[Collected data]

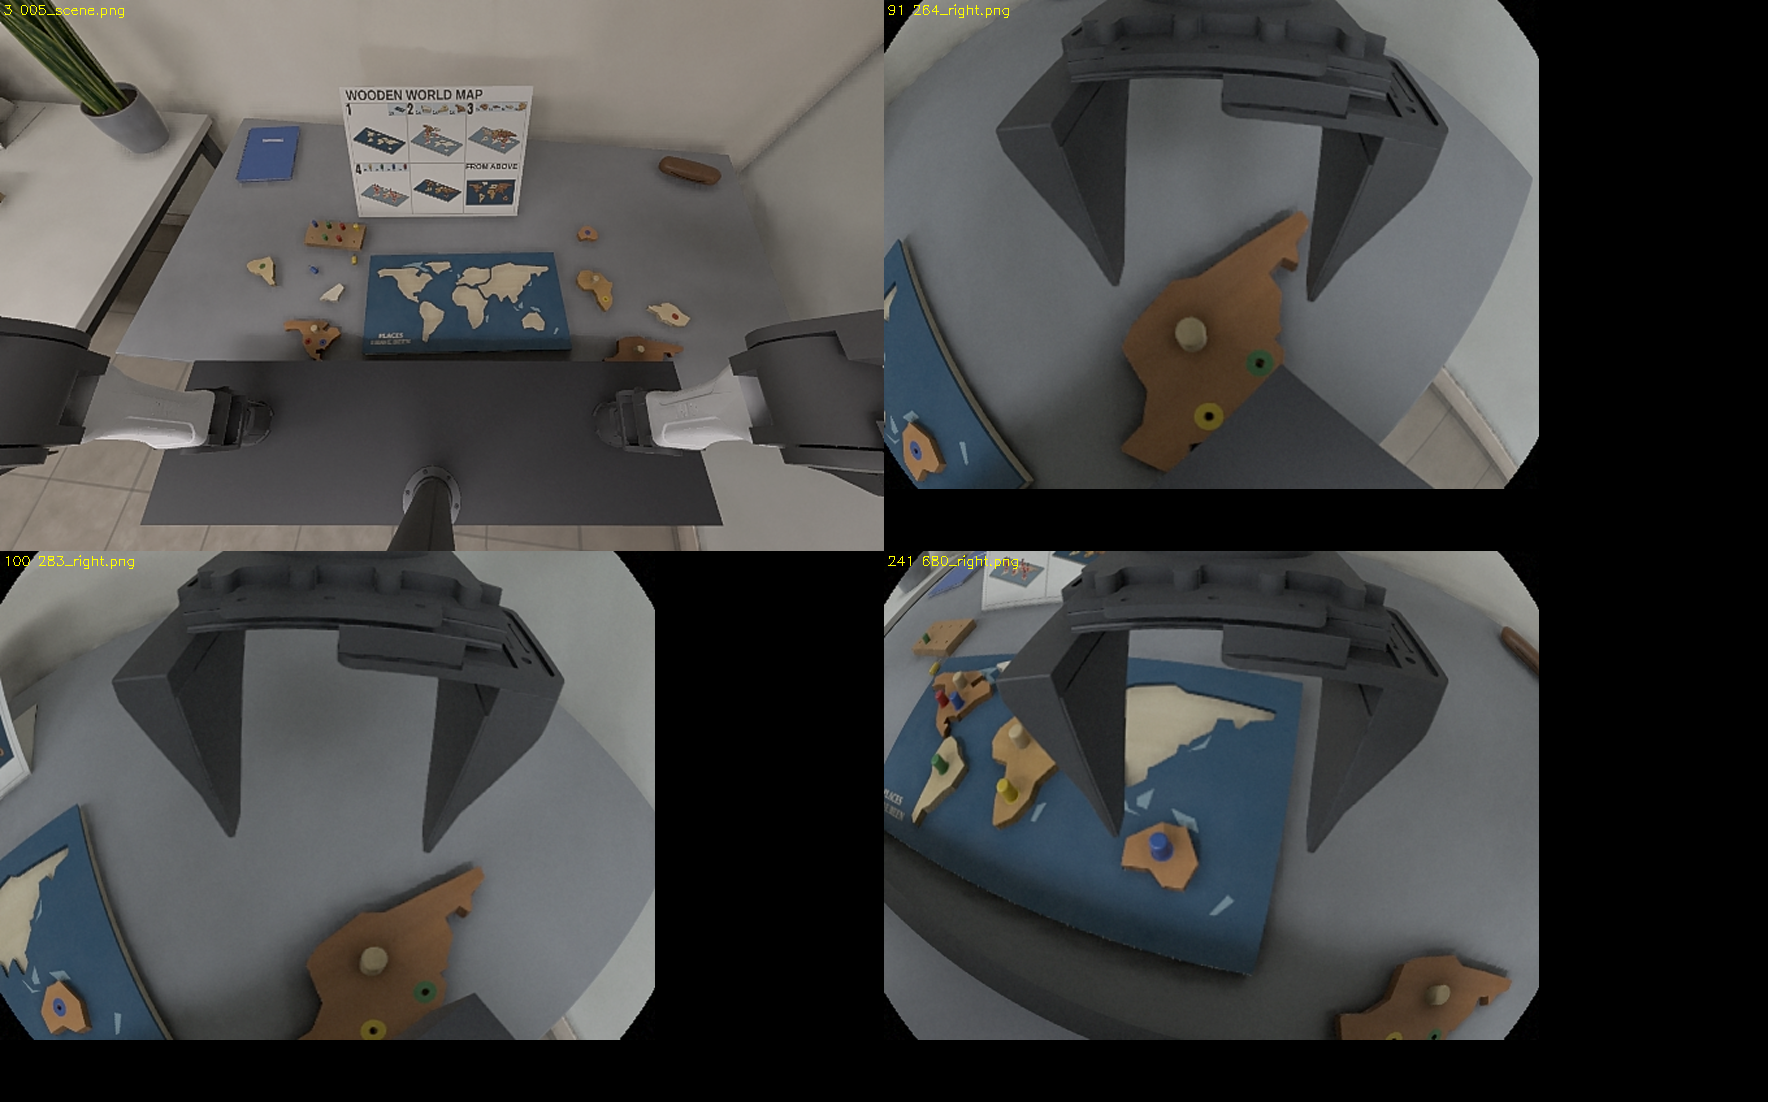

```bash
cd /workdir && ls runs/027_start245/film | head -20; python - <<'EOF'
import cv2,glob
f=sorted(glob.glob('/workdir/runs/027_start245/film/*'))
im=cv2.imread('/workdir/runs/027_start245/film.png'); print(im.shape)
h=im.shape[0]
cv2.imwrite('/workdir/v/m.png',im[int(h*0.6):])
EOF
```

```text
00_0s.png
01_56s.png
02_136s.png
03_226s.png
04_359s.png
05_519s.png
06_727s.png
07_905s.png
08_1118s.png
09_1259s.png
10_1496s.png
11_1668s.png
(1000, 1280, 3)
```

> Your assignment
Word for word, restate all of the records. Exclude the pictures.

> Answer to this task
```bash
cd /workdir && ls runs/027_start245/film | head -20; python - <<'EOF'
import cv2,glob
f=sorted(glob.glob('/workdir/runs/027_start245/film/*'))
im=cv2.imread('/workdir/runs/027_start245/film.png'); print(im.shape)
h=im.shape[0]
cv2.imwrite('/workdir/v/m.png',im[int(h*0.6):])
EOF
```

```text
00_0s.png
01_56s.png
02_136s.png
03_226s.png
04_359s.png
05_519s.png
06_727s.png
07_905s.png
08_1118s.png
09_1259s.png
10_1496s.png
11_1668s.png
(1000, 1280, 3)
```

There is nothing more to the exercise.